Skipper increases network observability for developers and operators alike.

Sandor Szücs

In my previous article, I introduced Skipper, an open source HTTP router and reverse proxy for service composition. This article focuses on how Skipper increases network visibility and describes its advantages for both developers of scalable applications and operators of the infrastructure they run on.

What is network visibility?

As an HTTP routing provider, Skipper wants to provide visibility to application developers. At e-commerce retailer Zalando, our developers in feature teams want to monitor their systems to understand failure rates (%), throughput (request per second, or RPS), and latencies (e.g., p50, p99, p999).
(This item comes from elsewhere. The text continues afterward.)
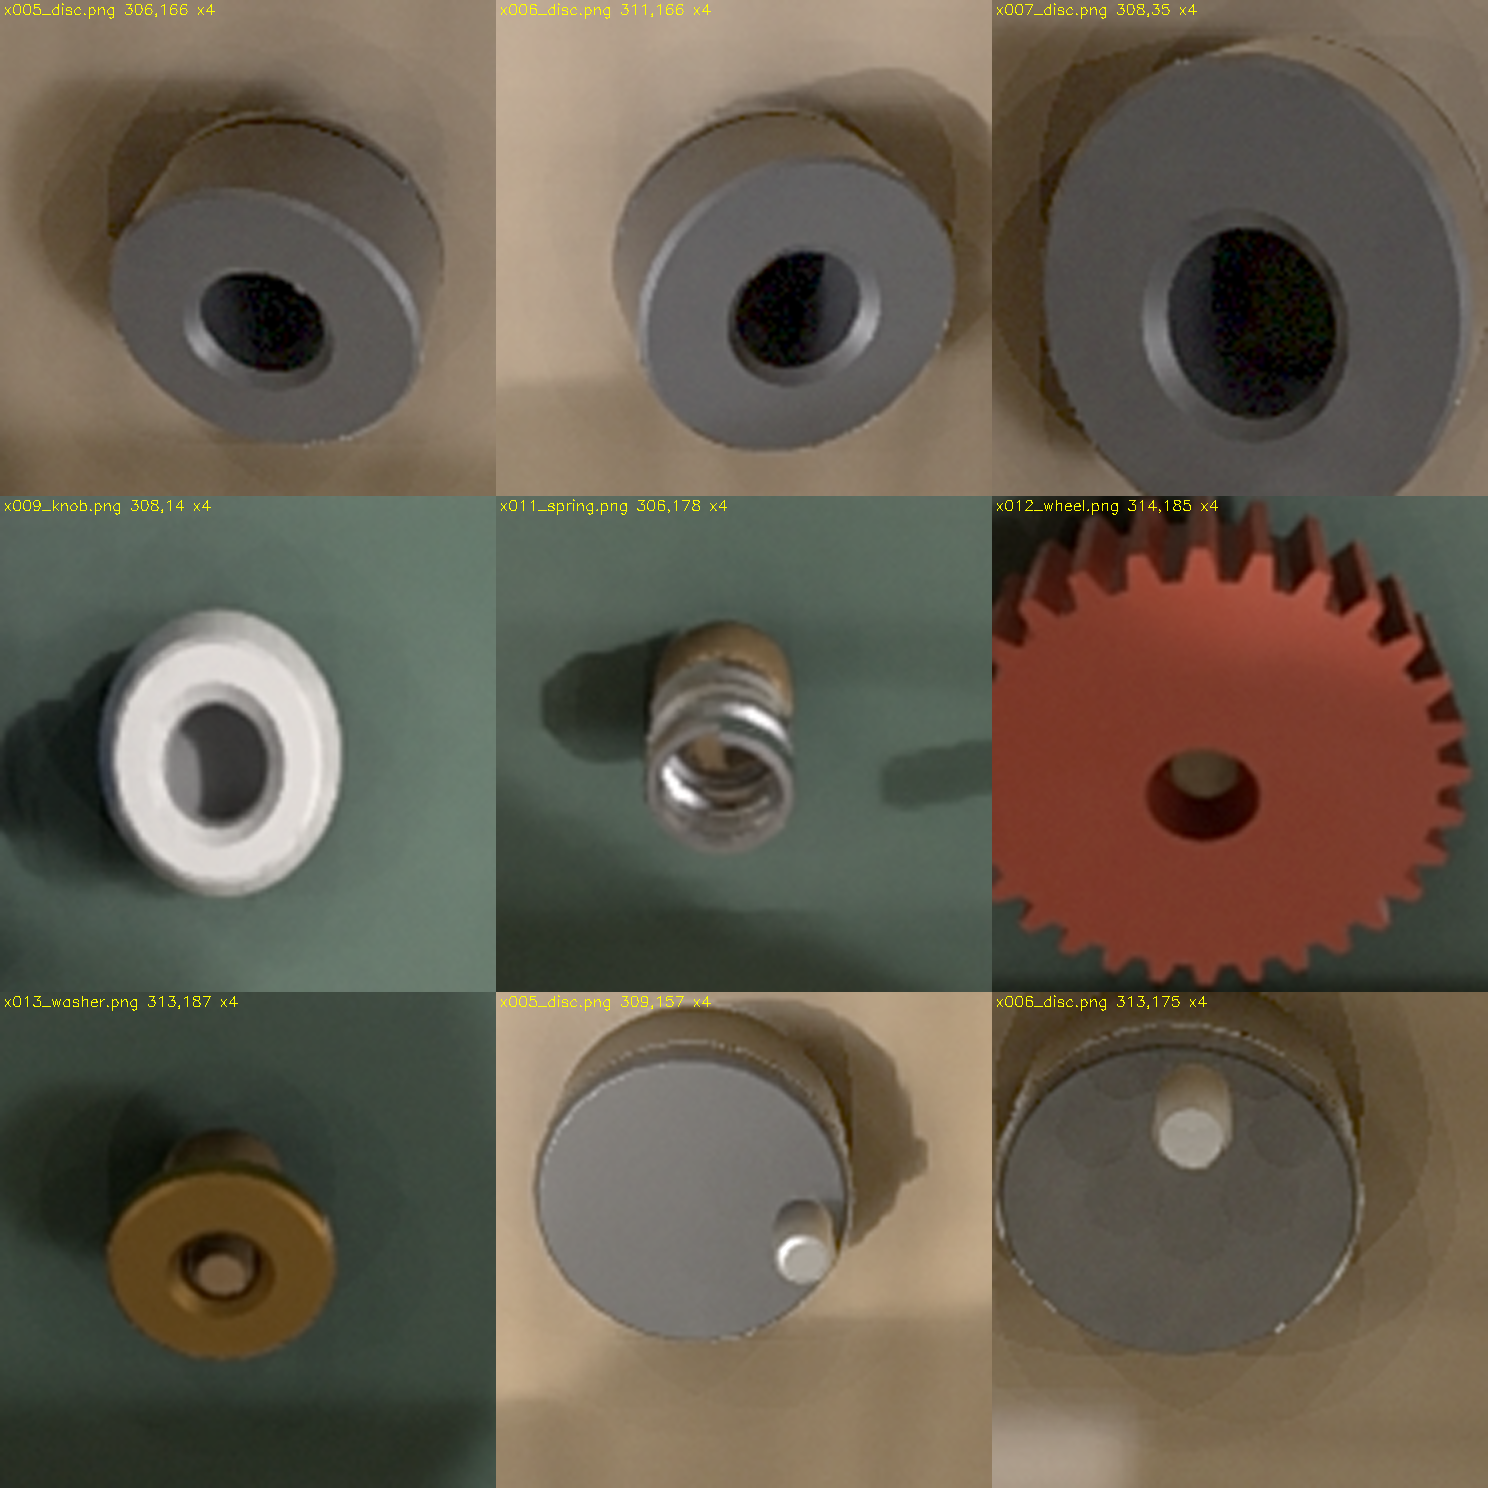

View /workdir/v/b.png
Skipper library users who want to instrument their custom proxies can use Skipper’s metrics package to instrument their proxies and create custom metrics.

Operators need observability to understand how the system behaves in general and at certain points in time, so they’re ready when someone asks, “What happened yesterday at 2:30am?” or “How would this request be processed?” Skipper can help answer these questions by increasing backend applications’ visibility.

Metrics

Skipper exposes response latencies, RPS throughput, and OK and failure rates for routes and aggregated routes. These are the basic signals that application owners need to get alerts on, so they can take action as needed.

Skipper can serve different application metrics depending on your needs. Metrics can be collected by Host header or by route. If you start Skipper with -serve-host-metrics, you can collect and expose metrics grouped by Host header. If you need more details, you can use -serve-route-metrics to split metrics by route, status code, and method.